Ben Roberts-Smith to learn defamation fate

The judgment in Ben Roberts-Smith's defamation case is due to be released next week. (Dan Himbrechts/AAP PHOTOS)

Almost 11 months after his lengthy trial, Victoria Cross recipient Ben Roberts-Smith will soon learn whether his defamation case over war crimes reports has been successful.

The former SAS corporal sued The Age, The Sydney Morning Herald and The Canberra Times in the Federal Court over 2018 reports claiming he committed war crimes in Afghanistan including murder, and acts of bullying and domestic violence.

The 43-year-old has denied all claims of wrongdoing, while the newspapers defended them as true.

Justice Anthony Besanko will hand down his judgment on June 1.

As the hearing wrapped up last year, Mr Roberts-Smith's barrister Arthur Moses SC described his client as a highly trained and experienced soldier whose reputation or courage, skill and decency had been "destroyed" by the media reports.

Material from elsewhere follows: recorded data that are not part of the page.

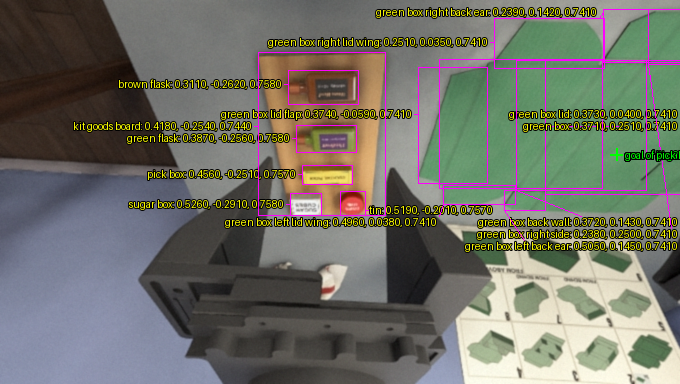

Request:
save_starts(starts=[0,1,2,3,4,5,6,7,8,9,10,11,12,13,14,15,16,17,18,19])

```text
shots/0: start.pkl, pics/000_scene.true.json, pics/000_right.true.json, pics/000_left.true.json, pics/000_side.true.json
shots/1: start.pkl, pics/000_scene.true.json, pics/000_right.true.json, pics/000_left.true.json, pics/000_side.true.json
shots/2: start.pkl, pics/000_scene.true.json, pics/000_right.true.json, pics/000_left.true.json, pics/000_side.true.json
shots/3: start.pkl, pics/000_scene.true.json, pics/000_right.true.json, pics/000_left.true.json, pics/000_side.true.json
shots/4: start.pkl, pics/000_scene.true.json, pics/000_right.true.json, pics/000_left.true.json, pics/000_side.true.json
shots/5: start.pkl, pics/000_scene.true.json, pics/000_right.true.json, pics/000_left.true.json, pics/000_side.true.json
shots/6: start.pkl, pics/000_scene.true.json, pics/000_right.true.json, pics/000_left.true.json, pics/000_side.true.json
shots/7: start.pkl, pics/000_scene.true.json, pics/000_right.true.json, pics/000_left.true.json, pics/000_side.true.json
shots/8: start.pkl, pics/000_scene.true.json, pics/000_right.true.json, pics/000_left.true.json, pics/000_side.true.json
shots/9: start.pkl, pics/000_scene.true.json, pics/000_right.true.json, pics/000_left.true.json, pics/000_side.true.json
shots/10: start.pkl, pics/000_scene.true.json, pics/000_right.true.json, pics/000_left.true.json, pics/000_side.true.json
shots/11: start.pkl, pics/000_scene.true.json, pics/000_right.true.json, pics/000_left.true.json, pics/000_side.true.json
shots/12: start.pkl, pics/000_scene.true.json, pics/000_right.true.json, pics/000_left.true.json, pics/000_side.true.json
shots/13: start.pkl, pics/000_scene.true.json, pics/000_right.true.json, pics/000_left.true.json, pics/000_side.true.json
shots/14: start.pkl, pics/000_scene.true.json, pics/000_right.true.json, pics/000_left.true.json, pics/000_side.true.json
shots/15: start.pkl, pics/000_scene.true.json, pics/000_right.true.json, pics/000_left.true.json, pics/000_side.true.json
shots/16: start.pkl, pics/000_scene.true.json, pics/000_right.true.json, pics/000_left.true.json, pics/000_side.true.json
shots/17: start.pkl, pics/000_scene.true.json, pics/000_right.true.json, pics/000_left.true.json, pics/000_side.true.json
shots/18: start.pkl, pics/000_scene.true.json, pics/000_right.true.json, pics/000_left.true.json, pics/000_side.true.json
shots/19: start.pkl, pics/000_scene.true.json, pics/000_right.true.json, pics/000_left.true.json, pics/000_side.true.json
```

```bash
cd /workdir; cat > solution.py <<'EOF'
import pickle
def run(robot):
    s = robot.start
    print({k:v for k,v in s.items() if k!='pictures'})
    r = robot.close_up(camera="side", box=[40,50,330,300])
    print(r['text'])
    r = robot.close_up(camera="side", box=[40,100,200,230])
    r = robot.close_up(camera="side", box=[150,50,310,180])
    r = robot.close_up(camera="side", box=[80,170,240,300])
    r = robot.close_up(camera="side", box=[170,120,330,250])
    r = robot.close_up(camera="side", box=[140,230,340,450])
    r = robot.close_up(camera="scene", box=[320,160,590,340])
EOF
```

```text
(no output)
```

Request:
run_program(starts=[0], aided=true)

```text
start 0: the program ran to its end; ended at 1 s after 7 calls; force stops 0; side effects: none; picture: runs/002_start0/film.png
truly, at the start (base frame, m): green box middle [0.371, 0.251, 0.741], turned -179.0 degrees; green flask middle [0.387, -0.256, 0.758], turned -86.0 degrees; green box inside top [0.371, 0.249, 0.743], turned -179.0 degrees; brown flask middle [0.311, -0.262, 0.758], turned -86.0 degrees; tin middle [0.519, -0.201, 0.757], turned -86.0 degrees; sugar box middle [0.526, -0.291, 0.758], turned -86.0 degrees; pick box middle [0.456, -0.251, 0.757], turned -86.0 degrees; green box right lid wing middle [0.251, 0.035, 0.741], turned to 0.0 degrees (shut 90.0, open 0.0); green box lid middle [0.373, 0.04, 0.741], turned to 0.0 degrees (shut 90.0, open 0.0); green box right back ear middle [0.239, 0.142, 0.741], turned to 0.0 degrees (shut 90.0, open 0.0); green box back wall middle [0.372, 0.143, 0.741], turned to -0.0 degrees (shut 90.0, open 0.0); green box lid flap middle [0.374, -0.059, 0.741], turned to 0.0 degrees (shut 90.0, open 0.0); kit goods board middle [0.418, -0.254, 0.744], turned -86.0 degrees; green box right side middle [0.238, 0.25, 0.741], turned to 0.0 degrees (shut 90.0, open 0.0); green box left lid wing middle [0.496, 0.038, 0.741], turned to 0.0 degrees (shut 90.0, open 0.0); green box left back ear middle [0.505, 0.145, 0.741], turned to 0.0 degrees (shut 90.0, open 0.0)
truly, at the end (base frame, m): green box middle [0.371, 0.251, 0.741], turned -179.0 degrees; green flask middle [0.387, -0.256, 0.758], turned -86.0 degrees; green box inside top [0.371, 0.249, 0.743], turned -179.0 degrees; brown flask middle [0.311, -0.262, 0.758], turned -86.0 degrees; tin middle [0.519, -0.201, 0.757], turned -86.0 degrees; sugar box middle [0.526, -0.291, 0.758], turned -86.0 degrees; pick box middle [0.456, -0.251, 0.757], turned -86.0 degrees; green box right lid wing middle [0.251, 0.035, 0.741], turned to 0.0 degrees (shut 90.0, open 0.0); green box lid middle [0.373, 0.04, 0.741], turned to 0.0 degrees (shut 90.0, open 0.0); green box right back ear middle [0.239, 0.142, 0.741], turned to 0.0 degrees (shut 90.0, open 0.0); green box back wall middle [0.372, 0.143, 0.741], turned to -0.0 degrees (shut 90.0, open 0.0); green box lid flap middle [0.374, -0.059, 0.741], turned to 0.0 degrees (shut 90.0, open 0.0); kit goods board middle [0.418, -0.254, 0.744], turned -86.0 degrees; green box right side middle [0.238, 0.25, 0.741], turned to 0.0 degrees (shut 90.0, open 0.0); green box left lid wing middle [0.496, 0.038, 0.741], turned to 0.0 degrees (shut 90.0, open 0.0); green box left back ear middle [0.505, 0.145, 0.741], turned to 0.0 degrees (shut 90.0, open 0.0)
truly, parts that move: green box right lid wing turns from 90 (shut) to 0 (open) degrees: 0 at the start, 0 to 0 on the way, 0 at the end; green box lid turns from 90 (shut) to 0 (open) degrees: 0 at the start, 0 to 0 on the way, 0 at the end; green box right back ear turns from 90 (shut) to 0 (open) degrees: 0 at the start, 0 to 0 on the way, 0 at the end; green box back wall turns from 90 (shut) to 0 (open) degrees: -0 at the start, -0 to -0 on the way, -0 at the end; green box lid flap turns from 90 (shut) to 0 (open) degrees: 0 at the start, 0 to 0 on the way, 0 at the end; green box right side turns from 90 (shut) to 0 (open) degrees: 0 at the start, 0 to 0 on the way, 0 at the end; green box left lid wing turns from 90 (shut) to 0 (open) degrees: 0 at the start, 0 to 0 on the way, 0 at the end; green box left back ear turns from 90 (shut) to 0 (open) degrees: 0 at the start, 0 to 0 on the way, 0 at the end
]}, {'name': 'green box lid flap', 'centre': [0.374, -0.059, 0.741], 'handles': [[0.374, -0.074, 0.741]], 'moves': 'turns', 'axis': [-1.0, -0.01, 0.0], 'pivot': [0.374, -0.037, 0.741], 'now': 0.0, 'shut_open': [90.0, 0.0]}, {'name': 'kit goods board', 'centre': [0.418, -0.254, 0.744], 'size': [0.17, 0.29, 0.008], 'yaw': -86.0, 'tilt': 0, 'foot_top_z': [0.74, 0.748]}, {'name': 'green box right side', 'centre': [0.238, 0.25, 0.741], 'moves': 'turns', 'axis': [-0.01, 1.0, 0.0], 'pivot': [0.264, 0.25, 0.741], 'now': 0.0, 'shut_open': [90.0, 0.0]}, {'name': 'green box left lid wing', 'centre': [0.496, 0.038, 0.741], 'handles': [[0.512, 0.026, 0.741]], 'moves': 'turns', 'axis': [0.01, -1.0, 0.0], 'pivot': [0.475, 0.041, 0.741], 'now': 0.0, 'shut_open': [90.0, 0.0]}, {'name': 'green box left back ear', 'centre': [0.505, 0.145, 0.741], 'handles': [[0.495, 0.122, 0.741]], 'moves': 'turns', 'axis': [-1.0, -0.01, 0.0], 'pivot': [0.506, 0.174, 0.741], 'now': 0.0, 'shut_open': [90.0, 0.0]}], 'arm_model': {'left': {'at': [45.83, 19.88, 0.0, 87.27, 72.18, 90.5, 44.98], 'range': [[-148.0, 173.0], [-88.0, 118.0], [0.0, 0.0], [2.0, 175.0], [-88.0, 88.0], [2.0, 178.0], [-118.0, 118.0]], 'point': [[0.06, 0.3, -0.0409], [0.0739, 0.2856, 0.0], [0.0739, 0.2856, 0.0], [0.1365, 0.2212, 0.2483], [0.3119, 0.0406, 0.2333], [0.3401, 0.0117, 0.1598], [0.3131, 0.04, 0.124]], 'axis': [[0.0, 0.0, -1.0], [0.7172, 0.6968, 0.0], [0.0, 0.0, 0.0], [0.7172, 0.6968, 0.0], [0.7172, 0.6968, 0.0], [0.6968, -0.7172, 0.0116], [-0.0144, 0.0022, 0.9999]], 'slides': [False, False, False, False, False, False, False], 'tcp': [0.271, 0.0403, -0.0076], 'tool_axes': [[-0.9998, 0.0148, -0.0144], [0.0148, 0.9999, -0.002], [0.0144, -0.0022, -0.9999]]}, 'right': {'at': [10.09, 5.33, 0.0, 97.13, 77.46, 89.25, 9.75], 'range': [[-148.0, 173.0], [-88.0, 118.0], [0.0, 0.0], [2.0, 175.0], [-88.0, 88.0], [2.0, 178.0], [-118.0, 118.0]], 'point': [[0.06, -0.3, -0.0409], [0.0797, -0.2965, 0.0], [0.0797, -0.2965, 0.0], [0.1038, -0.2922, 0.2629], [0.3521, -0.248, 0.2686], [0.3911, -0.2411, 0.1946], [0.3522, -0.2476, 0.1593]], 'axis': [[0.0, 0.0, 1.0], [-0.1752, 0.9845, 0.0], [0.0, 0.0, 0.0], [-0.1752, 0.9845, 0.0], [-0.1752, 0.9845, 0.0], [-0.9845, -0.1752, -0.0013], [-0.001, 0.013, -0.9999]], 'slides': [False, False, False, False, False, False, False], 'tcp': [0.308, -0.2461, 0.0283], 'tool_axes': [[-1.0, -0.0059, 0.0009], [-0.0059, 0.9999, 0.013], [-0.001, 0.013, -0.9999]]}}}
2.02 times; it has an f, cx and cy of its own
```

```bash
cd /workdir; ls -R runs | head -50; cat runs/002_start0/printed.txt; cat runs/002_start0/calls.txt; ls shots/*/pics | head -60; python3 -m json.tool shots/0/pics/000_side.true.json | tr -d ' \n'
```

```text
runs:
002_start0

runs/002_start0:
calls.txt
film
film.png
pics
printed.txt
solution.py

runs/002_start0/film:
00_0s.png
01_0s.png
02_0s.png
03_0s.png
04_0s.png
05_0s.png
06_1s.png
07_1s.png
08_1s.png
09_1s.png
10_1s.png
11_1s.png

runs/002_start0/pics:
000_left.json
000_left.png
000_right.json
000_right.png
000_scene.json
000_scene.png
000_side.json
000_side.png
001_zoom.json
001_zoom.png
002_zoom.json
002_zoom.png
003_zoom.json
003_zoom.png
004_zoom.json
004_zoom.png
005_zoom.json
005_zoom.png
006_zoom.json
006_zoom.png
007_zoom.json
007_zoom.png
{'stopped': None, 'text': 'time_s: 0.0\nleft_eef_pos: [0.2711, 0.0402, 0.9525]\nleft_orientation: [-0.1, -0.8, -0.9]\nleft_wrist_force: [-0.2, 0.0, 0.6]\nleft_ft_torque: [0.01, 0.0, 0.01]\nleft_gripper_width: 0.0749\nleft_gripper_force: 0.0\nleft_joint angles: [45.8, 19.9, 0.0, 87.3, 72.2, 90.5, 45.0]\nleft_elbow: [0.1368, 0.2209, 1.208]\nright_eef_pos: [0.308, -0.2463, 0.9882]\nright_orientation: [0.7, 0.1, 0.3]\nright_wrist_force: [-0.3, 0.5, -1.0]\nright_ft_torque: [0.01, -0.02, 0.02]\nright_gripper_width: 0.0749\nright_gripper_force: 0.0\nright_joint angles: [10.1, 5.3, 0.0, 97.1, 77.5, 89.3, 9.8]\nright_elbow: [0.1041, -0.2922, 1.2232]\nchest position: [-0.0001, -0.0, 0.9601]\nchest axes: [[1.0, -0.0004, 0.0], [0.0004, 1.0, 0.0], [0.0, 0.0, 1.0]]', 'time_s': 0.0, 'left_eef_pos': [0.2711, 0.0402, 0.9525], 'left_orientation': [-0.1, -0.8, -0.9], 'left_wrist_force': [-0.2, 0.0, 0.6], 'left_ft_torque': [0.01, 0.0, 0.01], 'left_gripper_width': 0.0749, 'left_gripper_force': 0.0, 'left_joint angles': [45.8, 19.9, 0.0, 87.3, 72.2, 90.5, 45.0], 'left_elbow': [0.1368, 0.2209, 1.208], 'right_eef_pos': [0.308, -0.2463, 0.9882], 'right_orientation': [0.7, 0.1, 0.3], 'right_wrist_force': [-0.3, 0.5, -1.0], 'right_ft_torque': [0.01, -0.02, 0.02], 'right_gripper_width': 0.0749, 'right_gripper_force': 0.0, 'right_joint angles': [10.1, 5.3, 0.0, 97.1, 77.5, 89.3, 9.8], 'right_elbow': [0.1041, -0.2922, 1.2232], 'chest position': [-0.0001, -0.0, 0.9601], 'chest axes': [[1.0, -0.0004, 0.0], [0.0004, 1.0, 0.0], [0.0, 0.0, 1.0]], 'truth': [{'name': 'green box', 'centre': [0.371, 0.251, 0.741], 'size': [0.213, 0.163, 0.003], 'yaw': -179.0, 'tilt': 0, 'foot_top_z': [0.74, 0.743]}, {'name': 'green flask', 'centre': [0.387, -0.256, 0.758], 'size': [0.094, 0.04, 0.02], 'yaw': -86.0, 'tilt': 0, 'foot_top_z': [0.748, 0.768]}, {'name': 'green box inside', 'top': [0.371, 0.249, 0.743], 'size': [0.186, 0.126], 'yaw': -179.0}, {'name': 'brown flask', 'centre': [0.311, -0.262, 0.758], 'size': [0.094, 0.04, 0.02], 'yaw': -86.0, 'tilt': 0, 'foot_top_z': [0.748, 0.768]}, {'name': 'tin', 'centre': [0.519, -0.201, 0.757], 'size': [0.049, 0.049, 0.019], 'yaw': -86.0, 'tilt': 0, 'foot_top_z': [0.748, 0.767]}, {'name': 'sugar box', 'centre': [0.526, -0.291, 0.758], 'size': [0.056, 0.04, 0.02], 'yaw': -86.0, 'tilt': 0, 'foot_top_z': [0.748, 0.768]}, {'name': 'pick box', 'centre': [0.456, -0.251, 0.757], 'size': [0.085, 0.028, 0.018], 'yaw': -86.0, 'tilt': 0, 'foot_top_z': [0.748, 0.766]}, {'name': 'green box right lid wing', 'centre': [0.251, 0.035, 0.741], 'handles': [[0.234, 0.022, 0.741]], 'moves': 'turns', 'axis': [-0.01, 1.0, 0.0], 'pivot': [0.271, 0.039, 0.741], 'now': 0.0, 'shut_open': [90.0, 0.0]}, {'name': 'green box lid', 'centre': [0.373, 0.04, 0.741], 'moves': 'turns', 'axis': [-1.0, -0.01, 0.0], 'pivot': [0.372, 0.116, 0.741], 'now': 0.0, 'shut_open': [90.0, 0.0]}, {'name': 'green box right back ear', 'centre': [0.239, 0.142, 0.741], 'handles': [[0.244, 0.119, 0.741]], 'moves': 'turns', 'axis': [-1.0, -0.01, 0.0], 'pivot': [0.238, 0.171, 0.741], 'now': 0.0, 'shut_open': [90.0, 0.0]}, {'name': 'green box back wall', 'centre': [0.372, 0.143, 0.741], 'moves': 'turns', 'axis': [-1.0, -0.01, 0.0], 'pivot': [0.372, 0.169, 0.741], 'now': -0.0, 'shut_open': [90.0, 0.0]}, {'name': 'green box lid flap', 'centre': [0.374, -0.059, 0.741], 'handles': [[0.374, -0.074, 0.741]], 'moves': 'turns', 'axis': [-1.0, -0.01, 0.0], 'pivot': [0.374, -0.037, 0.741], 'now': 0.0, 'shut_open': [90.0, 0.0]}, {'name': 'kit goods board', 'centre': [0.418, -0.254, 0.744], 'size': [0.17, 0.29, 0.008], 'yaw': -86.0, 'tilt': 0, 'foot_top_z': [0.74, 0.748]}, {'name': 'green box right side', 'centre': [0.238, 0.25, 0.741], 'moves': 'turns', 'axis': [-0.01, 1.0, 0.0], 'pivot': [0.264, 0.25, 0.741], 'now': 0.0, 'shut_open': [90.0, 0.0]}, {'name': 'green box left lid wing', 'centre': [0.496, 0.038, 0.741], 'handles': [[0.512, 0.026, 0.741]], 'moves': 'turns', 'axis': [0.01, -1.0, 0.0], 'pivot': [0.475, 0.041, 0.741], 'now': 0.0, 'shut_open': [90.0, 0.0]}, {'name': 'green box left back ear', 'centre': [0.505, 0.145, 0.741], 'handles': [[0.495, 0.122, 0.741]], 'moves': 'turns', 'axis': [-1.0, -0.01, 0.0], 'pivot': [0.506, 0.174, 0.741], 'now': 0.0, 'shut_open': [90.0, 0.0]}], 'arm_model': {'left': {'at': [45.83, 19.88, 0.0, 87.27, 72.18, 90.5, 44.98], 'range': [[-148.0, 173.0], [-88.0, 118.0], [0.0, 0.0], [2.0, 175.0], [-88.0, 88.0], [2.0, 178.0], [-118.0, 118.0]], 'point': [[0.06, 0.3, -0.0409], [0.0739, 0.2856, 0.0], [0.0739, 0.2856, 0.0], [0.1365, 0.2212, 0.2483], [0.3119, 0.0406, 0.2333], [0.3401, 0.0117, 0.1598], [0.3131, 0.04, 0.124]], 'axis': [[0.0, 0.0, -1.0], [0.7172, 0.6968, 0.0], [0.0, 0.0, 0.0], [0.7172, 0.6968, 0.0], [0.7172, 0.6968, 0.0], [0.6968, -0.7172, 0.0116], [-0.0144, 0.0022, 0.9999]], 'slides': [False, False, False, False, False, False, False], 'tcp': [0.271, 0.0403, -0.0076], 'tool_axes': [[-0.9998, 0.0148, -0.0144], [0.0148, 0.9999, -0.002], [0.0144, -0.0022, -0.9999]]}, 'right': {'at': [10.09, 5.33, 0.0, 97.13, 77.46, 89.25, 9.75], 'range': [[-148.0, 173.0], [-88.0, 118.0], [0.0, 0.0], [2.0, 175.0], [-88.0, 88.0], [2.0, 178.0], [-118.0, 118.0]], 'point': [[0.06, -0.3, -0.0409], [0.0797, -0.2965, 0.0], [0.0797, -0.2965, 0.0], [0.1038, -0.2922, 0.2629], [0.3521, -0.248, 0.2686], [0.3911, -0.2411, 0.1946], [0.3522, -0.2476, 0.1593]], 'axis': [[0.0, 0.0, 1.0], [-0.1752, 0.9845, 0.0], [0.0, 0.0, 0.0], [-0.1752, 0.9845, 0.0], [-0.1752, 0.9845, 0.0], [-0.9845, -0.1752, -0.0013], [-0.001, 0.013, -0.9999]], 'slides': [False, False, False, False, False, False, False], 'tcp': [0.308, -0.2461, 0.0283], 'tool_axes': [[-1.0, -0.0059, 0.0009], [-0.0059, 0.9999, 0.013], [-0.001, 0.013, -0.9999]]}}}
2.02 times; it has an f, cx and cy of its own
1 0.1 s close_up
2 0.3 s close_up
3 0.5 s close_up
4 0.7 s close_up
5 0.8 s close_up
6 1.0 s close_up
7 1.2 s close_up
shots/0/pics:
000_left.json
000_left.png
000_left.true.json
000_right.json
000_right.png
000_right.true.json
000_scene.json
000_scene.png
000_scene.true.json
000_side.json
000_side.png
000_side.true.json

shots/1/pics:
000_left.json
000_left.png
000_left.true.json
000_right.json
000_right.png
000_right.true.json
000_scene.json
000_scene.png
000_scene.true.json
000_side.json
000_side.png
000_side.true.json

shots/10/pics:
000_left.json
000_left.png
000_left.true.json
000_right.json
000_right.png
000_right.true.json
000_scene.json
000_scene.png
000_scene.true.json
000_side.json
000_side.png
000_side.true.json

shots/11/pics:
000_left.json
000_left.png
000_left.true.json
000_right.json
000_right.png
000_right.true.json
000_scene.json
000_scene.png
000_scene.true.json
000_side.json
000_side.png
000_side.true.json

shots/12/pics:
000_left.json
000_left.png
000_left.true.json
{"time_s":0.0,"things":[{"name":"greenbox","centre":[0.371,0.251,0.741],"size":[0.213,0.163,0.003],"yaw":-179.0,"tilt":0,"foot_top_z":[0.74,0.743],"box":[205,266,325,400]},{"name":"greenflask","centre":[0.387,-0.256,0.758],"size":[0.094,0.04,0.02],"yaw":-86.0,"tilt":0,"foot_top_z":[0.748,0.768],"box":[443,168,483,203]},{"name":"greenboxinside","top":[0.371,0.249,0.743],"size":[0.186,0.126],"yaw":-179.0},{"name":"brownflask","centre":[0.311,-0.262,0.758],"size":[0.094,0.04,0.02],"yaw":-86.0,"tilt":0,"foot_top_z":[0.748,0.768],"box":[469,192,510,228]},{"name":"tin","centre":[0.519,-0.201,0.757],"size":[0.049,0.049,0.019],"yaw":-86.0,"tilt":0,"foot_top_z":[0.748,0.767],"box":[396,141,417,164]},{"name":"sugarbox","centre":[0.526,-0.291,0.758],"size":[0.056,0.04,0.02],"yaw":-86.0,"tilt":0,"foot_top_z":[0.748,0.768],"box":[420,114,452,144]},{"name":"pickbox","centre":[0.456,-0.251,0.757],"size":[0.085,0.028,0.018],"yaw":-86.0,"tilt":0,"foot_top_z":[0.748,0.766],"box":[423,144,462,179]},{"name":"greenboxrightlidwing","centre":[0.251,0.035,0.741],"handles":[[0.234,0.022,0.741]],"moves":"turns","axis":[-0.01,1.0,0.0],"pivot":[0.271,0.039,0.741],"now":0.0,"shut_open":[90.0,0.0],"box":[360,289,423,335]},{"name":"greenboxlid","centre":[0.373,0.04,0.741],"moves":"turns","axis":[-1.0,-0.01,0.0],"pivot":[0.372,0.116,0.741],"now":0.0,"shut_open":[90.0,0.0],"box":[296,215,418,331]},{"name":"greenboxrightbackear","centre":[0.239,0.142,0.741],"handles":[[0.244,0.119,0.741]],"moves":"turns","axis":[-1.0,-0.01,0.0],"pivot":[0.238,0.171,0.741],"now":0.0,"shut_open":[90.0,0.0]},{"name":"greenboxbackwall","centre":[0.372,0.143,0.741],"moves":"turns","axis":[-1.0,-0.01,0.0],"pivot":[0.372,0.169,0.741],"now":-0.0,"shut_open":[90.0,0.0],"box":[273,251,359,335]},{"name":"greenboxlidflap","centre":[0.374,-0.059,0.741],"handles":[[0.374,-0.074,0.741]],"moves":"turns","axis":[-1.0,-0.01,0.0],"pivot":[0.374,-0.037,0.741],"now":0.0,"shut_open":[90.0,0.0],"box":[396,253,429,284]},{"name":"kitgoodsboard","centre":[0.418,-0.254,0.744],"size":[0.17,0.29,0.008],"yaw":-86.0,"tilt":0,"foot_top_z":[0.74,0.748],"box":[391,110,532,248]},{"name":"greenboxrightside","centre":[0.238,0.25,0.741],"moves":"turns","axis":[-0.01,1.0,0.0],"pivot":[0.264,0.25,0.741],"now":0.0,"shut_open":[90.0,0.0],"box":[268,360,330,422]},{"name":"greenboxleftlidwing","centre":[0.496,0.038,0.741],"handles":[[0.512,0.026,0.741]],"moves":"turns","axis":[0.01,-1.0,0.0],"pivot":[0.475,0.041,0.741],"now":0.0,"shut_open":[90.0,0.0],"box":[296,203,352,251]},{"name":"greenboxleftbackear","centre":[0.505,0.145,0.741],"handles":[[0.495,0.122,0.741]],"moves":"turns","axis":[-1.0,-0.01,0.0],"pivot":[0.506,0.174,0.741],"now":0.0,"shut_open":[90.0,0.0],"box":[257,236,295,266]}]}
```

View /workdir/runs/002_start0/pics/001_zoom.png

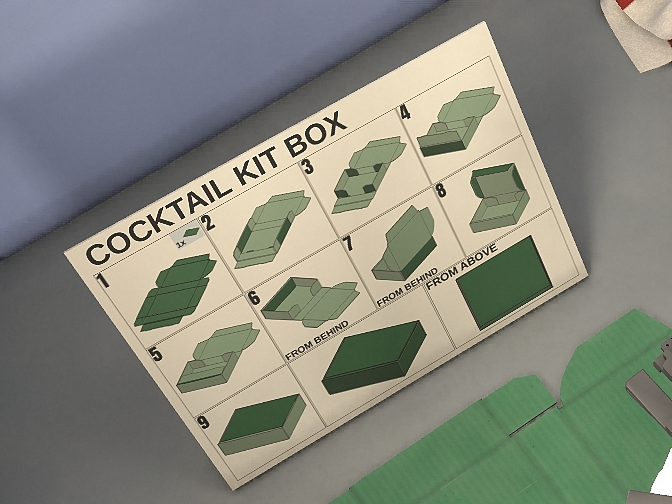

Elite soldiers who gave evidence against Mr Roberts-Smith were liars and gossips who were bitter and jealous over the ex-corporal's award of Australia's highest military honour for his role in the battle of Tizak in Afghanistan in 2010, Mr Moses said.

In the publications, Mr Roberts-Smith is alleged to have been a war criminal complicit in six murders in Afghanistan, a violent bully to his soldier comrades, and a domestic abuser to his mistress.

For one of the allegations, the newspapers rely on the eyewitness account of a former SAS soldier who said he watched the former corporal kick an unarmed prisoner off a cliff before the man was executed below. 

Mr Roberts-Smith is seeking aggravated damages of up to 10 years or more in lost income from jobs including a partnership with consulting firm PwC and lucrative public speaking gigs.

He has not been charged over any of this alleged conduct and no findings have been made against him in a criminal court.

The defamation trial spanned over a year, hearing from over 40 witnesses, and wrapped up after eight days of closing addresses on July 27, 2022.

The legal bill alone from the case is estimated to have blown out to about $25 million. 

In November 2020, a report into alleged war crimes by special forces in Afghanistan was released finding credible evidence that 39 civilians and prisoners were unlawfully killed by Australian troops while two others were subject to cruelty from 2007 to 2013.

Two years later, more than 40 soldiers were being investigated for their roles in these alleged crimes. 

Only one, Oliver Schulz, has been arrested and charged over the allegedly unlawful killing of Dad Mohammad as he lay on his back in a wheatfield in Afghanistan's Uruzgan Province in 2012.

Mr Mohammad's father later made a complaint to the ADF, alleging his son had been shot in the head.